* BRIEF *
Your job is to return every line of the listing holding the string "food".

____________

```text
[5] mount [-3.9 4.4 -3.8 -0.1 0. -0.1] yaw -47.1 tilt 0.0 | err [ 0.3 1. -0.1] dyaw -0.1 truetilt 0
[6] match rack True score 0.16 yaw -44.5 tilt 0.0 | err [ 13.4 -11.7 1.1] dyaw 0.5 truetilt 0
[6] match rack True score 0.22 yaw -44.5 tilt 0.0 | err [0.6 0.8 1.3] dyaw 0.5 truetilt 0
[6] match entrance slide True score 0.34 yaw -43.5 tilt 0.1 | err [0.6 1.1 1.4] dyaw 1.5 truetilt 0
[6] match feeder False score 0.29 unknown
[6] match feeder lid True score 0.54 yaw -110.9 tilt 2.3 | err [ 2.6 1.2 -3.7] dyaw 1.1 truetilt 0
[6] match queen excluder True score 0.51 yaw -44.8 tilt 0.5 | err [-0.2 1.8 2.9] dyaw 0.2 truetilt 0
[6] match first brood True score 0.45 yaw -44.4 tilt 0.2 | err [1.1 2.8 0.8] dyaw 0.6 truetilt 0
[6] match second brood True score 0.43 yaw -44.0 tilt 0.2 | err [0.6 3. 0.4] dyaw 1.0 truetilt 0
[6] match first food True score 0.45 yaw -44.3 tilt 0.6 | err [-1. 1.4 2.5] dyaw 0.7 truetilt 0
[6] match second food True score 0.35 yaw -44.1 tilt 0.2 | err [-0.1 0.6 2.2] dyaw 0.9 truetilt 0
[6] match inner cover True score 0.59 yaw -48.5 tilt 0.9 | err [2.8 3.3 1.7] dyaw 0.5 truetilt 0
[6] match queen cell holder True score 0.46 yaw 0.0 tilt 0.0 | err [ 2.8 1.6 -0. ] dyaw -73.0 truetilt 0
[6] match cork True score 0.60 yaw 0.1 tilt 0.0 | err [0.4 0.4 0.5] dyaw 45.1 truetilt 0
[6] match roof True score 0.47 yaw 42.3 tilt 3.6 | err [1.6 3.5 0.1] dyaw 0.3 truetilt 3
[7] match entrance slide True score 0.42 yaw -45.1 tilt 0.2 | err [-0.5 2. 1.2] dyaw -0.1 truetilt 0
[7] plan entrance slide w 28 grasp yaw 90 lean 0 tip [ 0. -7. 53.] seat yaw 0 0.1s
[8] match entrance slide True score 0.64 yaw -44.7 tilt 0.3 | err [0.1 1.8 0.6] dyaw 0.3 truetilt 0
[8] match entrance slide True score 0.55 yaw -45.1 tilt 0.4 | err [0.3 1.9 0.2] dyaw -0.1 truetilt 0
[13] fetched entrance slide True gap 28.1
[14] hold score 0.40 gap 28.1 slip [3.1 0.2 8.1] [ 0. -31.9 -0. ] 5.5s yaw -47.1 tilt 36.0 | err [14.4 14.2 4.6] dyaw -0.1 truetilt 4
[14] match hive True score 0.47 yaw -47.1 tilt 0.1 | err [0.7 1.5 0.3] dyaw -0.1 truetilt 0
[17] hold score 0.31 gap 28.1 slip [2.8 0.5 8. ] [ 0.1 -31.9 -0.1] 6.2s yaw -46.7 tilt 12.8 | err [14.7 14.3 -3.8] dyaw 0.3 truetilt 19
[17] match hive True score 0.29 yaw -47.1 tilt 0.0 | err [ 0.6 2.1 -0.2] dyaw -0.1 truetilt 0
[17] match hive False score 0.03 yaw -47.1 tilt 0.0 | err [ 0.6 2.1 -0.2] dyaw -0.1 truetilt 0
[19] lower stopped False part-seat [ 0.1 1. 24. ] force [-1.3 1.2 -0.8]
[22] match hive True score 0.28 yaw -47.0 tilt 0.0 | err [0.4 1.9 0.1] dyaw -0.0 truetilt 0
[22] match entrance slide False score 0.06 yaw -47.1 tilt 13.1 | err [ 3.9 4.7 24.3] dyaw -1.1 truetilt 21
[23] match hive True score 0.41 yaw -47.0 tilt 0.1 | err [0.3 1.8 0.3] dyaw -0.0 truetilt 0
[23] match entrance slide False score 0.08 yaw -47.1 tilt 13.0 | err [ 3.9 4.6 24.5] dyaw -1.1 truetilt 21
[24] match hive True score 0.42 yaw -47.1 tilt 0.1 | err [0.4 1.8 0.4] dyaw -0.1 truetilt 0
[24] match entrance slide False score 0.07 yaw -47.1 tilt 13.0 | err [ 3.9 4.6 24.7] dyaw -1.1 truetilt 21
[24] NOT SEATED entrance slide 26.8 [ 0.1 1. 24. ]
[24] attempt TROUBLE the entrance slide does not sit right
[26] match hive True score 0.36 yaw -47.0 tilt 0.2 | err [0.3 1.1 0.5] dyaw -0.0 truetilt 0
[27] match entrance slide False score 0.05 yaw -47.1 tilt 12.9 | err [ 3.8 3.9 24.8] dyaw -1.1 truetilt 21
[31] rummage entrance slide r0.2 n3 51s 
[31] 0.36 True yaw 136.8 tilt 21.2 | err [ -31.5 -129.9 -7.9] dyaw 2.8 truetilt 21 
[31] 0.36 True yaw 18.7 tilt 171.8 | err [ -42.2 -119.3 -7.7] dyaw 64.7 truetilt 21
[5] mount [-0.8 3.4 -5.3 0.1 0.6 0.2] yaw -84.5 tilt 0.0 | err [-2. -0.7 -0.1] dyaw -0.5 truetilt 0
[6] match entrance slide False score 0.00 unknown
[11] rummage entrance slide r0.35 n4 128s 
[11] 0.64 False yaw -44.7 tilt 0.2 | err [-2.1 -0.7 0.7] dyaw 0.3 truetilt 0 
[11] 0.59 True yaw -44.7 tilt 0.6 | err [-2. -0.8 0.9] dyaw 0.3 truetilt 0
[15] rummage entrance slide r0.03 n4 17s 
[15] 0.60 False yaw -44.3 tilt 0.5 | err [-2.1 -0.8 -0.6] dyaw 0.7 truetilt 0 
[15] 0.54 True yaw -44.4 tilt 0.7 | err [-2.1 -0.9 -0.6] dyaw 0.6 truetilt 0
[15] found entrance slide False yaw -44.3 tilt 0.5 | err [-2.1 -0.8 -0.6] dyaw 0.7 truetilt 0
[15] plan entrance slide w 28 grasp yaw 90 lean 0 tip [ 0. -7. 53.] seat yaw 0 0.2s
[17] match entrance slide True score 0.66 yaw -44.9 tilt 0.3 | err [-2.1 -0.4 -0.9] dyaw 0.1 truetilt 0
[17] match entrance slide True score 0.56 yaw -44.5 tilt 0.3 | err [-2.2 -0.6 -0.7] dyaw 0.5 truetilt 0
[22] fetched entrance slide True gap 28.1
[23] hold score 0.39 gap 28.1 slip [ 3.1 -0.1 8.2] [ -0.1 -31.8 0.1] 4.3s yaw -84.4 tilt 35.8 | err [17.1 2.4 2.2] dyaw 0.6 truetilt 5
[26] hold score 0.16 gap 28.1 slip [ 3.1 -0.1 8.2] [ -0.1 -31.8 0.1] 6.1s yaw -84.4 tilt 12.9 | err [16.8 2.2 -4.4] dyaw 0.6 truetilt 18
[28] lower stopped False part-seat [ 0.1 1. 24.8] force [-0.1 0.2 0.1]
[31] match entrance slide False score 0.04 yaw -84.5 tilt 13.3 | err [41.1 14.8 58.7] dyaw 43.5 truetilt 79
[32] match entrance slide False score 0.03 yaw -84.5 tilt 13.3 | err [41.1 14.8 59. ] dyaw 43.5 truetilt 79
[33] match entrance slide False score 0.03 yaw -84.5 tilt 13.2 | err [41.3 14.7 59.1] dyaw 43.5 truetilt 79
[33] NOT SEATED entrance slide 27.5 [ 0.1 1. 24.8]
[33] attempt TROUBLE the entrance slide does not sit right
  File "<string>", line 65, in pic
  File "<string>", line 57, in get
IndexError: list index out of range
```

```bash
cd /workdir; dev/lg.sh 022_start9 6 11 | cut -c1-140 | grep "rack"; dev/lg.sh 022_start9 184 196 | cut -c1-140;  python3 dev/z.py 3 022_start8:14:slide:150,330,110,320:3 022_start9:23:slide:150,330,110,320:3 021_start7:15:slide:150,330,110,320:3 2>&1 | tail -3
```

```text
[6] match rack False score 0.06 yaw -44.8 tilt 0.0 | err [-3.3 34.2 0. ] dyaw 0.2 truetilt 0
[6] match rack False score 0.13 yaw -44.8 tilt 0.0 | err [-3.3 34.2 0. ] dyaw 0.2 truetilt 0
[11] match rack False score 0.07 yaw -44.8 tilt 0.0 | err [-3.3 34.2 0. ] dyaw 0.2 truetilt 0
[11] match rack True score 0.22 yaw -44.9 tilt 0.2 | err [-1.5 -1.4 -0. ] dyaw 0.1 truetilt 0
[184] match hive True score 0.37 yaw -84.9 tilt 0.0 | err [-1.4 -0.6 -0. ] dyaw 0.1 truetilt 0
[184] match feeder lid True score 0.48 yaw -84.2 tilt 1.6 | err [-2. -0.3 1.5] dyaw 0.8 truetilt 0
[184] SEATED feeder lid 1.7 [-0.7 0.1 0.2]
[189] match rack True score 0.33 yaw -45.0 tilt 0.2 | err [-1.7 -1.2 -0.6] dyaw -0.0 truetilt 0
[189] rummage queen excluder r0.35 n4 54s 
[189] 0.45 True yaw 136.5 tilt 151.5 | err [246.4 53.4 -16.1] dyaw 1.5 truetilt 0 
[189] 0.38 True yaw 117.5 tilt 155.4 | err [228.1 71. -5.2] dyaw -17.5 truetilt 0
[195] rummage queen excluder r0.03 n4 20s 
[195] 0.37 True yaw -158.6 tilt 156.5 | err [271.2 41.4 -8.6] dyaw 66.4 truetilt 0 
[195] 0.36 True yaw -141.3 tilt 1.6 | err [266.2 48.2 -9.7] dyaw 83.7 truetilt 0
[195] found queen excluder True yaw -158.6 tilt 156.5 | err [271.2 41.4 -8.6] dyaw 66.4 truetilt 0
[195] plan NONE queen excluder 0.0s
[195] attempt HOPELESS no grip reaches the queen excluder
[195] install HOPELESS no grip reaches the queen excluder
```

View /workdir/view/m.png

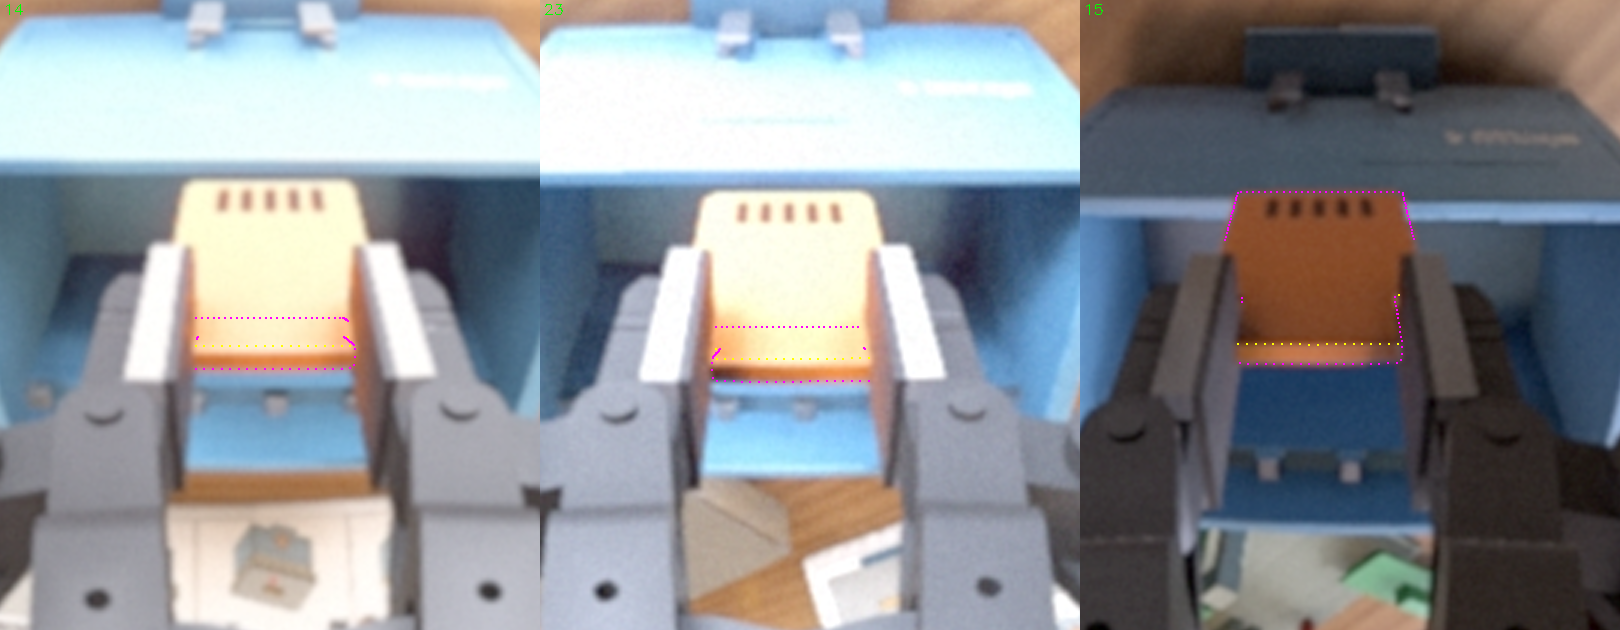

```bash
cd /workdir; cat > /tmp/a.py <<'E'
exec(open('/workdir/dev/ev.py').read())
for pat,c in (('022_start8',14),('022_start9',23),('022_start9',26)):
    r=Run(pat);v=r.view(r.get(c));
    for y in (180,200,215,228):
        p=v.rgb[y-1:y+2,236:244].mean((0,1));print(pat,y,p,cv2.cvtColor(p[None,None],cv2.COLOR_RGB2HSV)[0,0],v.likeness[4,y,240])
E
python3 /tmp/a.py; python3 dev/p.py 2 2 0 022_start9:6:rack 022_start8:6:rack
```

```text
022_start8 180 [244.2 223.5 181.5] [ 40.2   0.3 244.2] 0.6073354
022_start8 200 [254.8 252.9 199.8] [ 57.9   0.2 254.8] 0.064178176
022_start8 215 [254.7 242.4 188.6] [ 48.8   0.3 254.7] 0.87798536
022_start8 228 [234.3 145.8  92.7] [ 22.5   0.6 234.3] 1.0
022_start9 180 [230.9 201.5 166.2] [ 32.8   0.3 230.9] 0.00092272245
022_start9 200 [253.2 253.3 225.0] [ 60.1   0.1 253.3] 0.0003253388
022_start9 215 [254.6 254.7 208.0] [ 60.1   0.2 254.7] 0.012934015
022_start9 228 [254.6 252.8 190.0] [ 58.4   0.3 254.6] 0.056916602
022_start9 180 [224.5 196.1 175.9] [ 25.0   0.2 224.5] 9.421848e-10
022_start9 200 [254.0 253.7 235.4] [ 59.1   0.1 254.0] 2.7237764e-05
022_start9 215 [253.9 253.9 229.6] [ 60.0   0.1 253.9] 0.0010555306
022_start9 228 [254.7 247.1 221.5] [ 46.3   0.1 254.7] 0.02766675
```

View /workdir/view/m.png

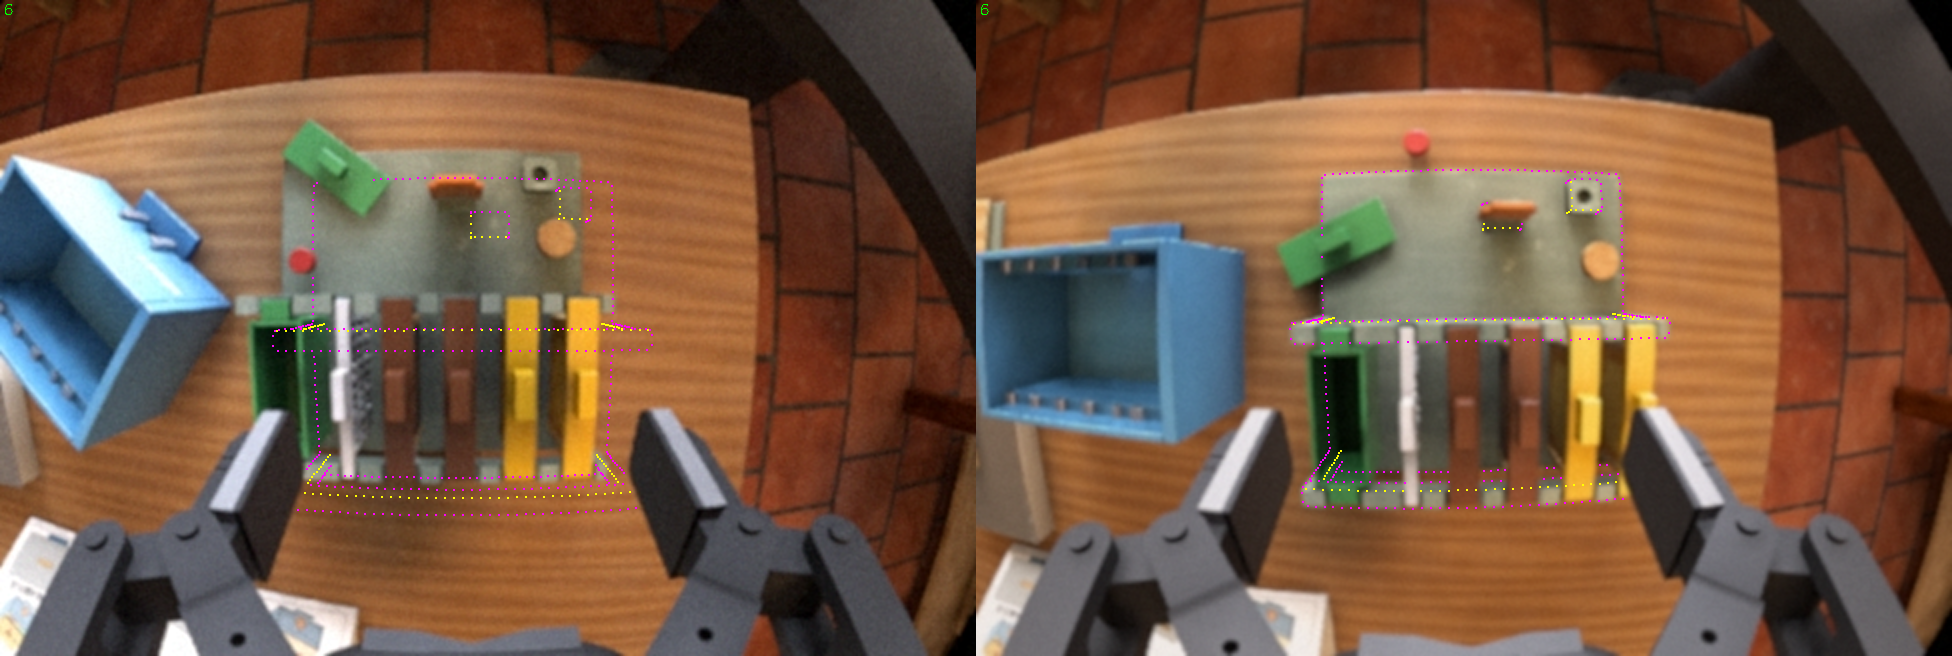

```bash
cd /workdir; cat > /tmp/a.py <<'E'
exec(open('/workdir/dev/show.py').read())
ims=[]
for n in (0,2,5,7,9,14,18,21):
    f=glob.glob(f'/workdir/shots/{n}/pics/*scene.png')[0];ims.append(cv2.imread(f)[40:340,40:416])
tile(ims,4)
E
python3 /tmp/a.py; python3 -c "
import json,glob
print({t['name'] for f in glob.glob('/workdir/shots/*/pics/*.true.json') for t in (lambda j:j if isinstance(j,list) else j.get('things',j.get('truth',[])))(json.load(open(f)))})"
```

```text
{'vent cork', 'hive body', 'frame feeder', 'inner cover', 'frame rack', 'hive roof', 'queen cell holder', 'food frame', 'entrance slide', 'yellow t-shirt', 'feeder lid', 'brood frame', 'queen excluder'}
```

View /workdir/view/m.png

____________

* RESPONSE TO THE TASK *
[6] match first food True score 0.45 yaw -44.3 tilt 0.6 | err [-1. 1.4 2.5] dyaw 0.7 truetilt 0
[6] match second food True score 0.35 yaw -44.1 tilt 0.2 | err [-0.1 0.6 2.2] dyaw 0.9 truetilt 0
{'vent cork', 'hive body', 'frame feeder', 'inner cover', 'frame rack', 'hive roof', 'queen cell holder', 'food frame', 'entrance slide', 'yellow t-shirt', 'feeder lid', 'brood frame', 'queen excluder'}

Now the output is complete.